5. Quantify scoring criteria while maintaining flexibility for refinement.

To operationally expedite the review, we created a quantitative pre-rank scoring step to be able to sort proposals from high to low before sending them to our reviewers. We assigned scores using a set of close-ended questions (e.g., Yes=3 points, No=0 points) that offered a baseline of the strength of the overall proposal. To guide our review, we created a basic scoring rubric attached to individual responses on the application (a scale of 1 to 5 where 5 exceeds expectations) and took time to align and level-set as a team on what warranted each score. Knowing that strong proposals are often the result of strong grant writers and well-resourced organizations, we found scoring the organizations where staff are most likely to be spread thin was more of an art than a science. By aligning with our team on the characteristics of organizations that met our grantmaking principles and criteria, we were mindful not to be persuaded solely on the basis of a well-written proposal.

Rapid grantmaking cycles enable us to respond to urgent needs faced by our communities and social impact leaders more quickly, effectively, and responsibly — and can be done with the goal of minimizing the burden we put on those who we’re working to lift.
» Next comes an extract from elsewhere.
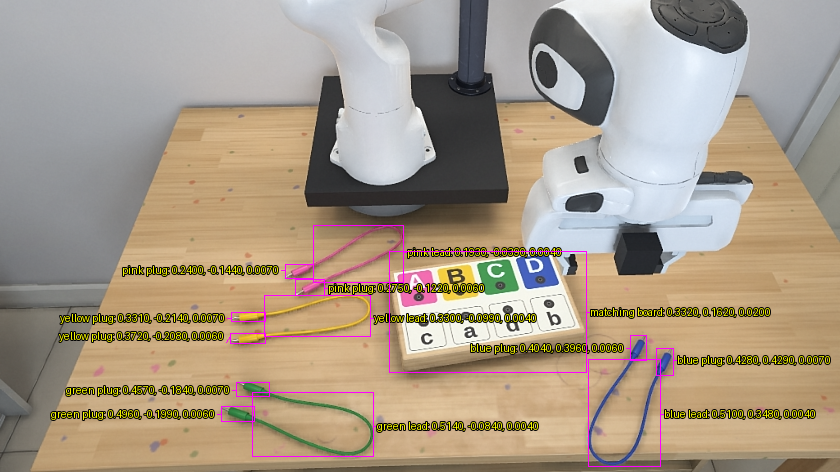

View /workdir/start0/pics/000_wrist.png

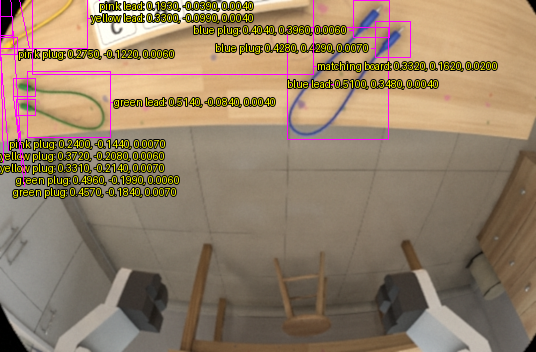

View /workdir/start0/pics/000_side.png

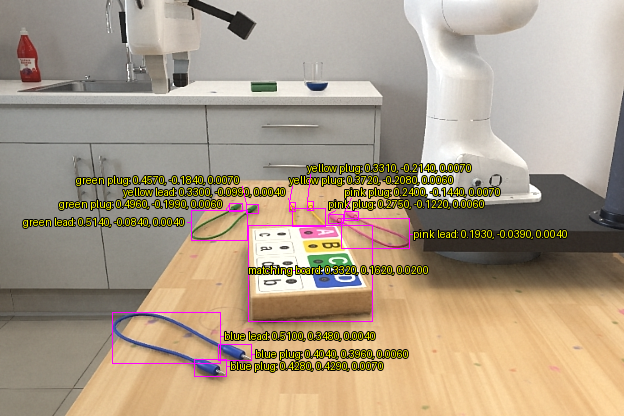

We owe it to these community-based leaders to keep applicant experience at the center of our grantmaking process: to keep the application simple, conduct a timely internal review, and get resources to the organizations that need them as quickly as possible.

Sierra Fox-Woods is a program officer for Panorama‘s Upswing Fund for Adolescent Mental Health, where she has facilitated more than $11 million in grantmaking for organizations serving adolescents of color and LGBTQ+ youth.